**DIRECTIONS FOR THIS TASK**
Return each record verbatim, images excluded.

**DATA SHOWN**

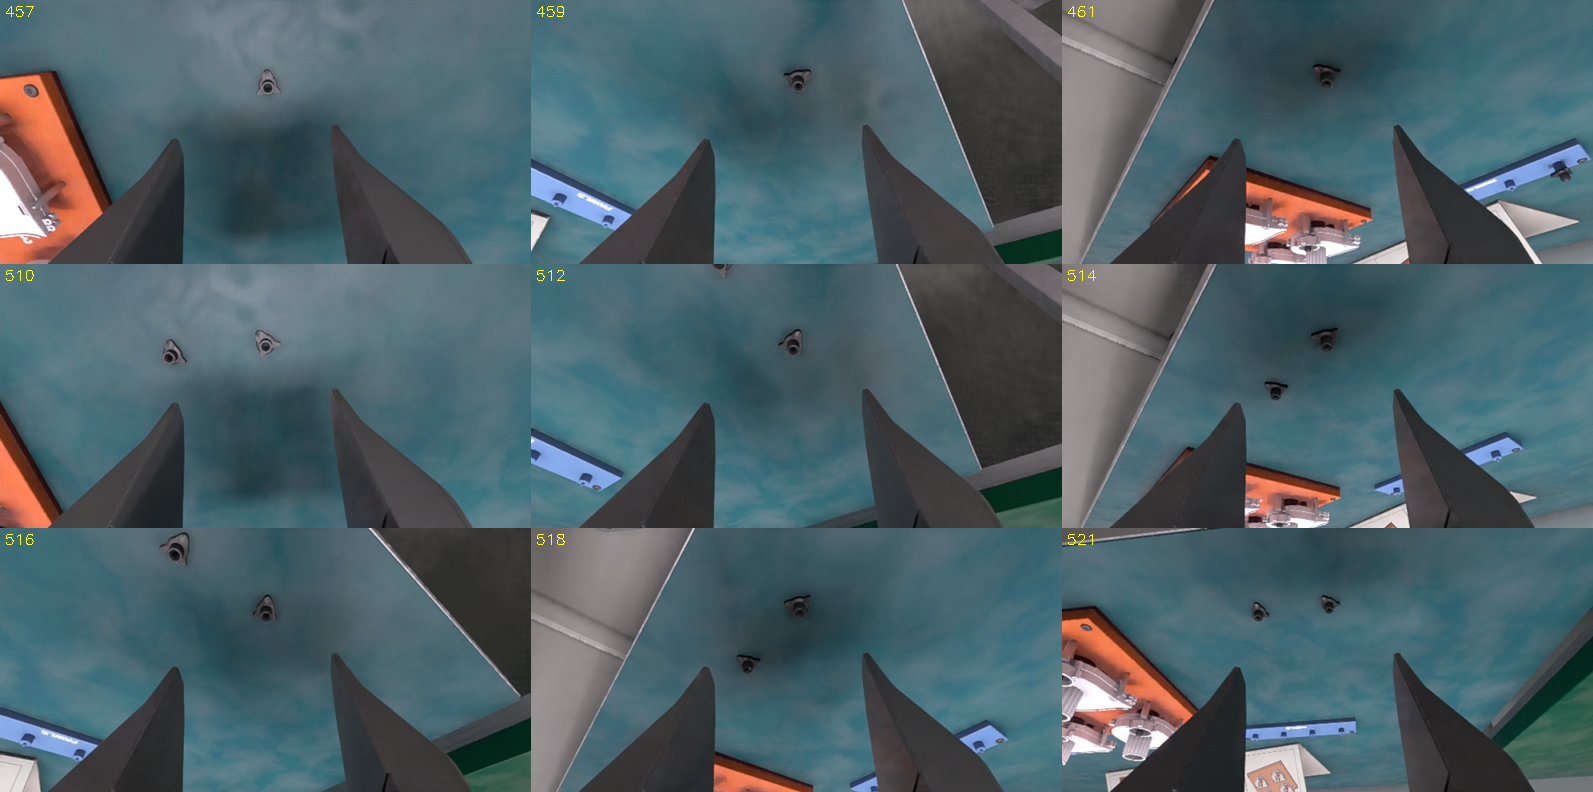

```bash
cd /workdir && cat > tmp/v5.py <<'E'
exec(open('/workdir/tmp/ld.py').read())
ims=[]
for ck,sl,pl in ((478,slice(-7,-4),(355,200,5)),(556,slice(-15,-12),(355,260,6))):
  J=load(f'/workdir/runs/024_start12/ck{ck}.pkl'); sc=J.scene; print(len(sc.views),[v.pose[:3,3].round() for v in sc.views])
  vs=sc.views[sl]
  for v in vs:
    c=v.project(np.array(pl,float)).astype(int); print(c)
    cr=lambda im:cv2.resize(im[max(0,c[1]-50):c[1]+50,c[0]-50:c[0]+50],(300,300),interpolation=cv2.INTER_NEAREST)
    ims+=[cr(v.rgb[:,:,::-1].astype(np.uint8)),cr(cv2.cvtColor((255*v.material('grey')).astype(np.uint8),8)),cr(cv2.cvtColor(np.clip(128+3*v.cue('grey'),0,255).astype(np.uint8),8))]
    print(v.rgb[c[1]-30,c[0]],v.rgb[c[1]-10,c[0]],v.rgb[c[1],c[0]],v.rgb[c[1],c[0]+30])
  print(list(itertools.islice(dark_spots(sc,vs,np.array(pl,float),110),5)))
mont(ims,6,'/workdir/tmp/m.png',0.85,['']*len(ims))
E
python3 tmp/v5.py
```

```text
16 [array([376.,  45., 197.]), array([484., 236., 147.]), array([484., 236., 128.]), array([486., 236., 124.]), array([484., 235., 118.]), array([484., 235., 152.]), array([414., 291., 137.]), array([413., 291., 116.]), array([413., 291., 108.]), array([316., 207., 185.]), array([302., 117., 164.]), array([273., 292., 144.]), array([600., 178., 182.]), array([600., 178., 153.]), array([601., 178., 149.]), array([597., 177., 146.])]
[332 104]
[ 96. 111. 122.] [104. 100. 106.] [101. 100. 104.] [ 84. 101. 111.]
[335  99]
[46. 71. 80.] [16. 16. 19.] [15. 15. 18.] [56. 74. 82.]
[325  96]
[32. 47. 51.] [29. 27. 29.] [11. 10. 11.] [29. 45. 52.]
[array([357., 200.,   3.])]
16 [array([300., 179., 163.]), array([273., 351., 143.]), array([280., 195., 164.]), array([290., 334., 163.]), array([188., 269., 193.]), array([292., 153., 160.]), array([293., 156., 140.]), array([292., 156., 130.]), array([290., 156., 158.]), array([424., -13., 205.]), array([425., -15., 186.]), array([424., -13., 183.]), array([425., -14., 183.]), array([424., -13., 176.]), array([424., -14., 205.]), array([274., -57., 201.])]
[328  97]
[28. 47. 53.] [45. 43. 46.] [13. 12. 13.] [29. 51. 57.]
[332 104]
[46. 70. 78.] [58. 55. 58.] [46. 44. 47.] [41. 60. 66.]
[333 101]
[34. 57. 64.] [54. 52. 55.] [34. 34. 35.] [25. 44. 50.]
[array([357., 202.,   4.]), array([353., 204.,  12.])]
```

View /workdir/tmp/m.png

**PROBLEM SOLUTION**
```bash
cd /workdir && cat > tmp/v5.py <<'E'
exec(open('/workdir/tmp/ld.py').read())
ims=[]
for ck,sl,pl in ((478,slice(-7,-4),(355,200,5)),(556,slice(-15,-12),(355,260,6))):
  J=load(f'/workdir/runs/024_start12/ck{ck}.pkl'); sc=J.scene; print(len(sc.views),[v.pose[:3,3].round() for v in sc.views])
  vs=sc.views[sl]
  for v in vs:
    c=v.project(np.array(pl,float)).astype(int); print(c)
    cr=lambda im:cv2.resize(im[max(0,c[1]-50):c[1]+50,c[0]-50:c[0]+50],(300,300),interpolation=cv2.INTER_NEAREST)
    ims+=[cr(v.rgb[:,:,::-1].astype(np.uint8)),cr(cv2.cvtColor((255*v.material('grey')).astype(np.uint8),8)),cr(cv2.cvtColor(np.clip(128+3*v.cue('grey'),0,255).astype(np.uint8),8))]
    print(v.rgb[c[1]-30,c[0]],v.rgb[c[1]-10,c[0]],v.rgb[c[1],c[0]],v.rgb[c[1],c[0]+30])
  print(list(itertools.islice(dark_spots(sc,vs,np.array(pl,float),110),5)))
mont(ims,6,'/workdir/tmp/m.png',0.85,['']*len(ims))
E
python3 tmp/v5.py
```

```text
16 [array([376.,  45., 197.]), array([484., 236., 147.]), array([484., 236., 128.]), array([486., 236., 124.]), array([484., 235., 118.]), array([484., 235., 152.]), array([414., 291., 137.]), array([413., 291., 116.]), array([413., 291., 108.]), array([316., 207., 185.]), array([302., 117., 164.]), array([273., 292., 144.]), array([600., 178., 182.]), array([600., 178., 153.]), array([601., 178., 149.]), array([597., 177., 146.])]
[332 104]
[ 96. 111. 122.] [104. 100. 106.] [101. 100. 104.] [ 84. 101. 111.]
[335  99]
[46. 71. 80.] [16. 16. 19.] [15. 15. 18.] [56. 74. 82.]
[325  96]
[32. 47. 51.] [29. 27. 29.] [11. 10. 11.] [29. 45. 52.]
[array([357., 200.,   3.])]
16 [array([300., 179., 163.]), array([273., 351., 143.]), array([280., 195., 164.]), array([290., 334., 163.]), array([188., 269., 193.]), array([292., 153., 160.]), array([293., 156., 140.]), array([292., 156., 130.]), array([290., 156., 158.]), array([424., -13., 205.]), array([425., -15., 186.]), array([424., -13., 183.]), array([425., -14., 183.]), array([424., -13., 176.]), array([424., -14., 205.]), array([274., -57., 201.])]
[328  97]
[28. 47. 53.] [45. 43. 46.] [13. 12. 13.] [29. 51. 57.]
[332 104]
[46. 70. 78.] [58. 55. 58.] [46. 44. 47.] [41. 60. 66.]
[333 101]
[34. 57. 64.] [54. 52. 55.] [34. 34. 35.] [25. 44. 50.]
[array([357., 202.,   4.]), array([353., 204.,  12.])]
```

View /workdir/tmp/m.png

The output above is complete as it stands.